How Frankl Survived …
Frankl avoided this fate by finding meaning in his experiences. He imagined himself standing at the podium of a warm and well-lit lecture room, addressing an appreciative audience seated in comfortably upholstered chairs. He was giving a lecture on the psychology of the concentration camp.
He used the power of his mind to become an objective observer, watching the proceedings from the remote viewpoint of science – as though they had already happened.
He, and his troubles, became an interesting psycho scientific study. Using this “frame” he survived for three long years while hundreds of prisoners – one by one – gave up and died all around him in abject misery.
Now I ask you, if Frankl could turn them lemons into lemonade, what about you? Do you think you can find a way to be grateful for all of the crap in your life? Do you think you might be able to turn it your advantage?
After the war, Victor Frankl spent 9 days writing the narrative that outlined his findings, and published the book, “Man’s Search For Meaning”. This little one-sitting book has been published in 19 languages, and is now in its 73rd English printing, having sold almost two and a half million copies in English alone.

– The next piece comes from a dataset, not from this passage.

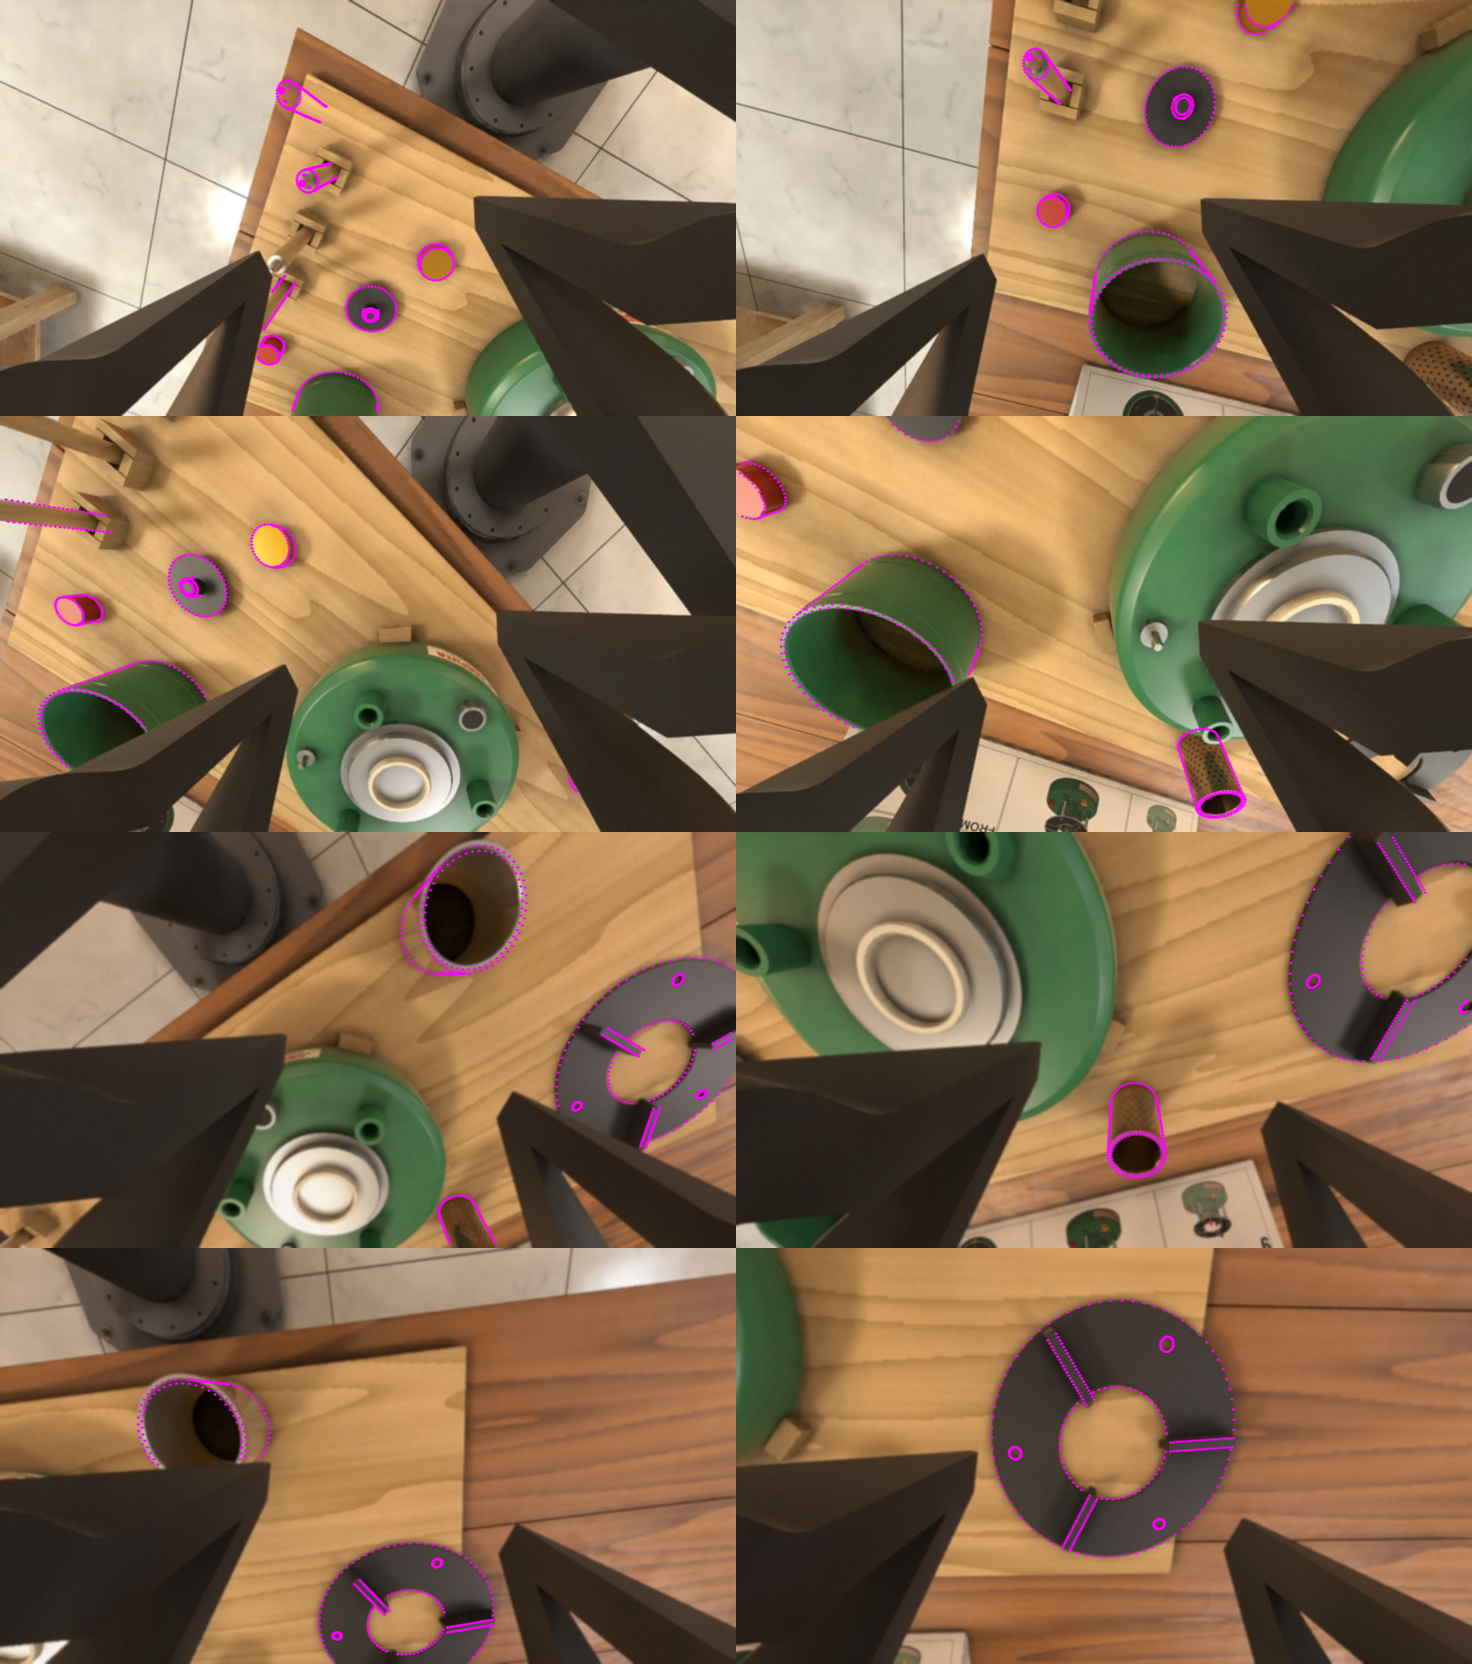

Frankl’s experiences in the Nazi death camps laid the foundation for a whole new branch of psychotherapy that he developed upon his release called Logotherapy. This bold new approach has helped millions of people to lead more meaningful and rewarding lives.
In short, the premise behind logotherapy is this: Where traditional psychotherapy focuses on the past, attempting to dredge up repressed memories that are causing the patient suffering, and attempting to resolve them, logotherapy encourages the patient to focus on the meaning of their future life.
Frankl believed man’s search for meaning is his strongest motivation, exceeding all other instinctual and ego-based drives. The big reframe that saved his life was the realization that it doesn’t really matter what we expect from life. What matters is what life expects from us … and that when man finds that it is in his destiny to suffer, he will have to accept his suffering as his task, and be grateful in his ability to find meaning in it.
Victor Frankl died in 1997, at the ripe old age of 92.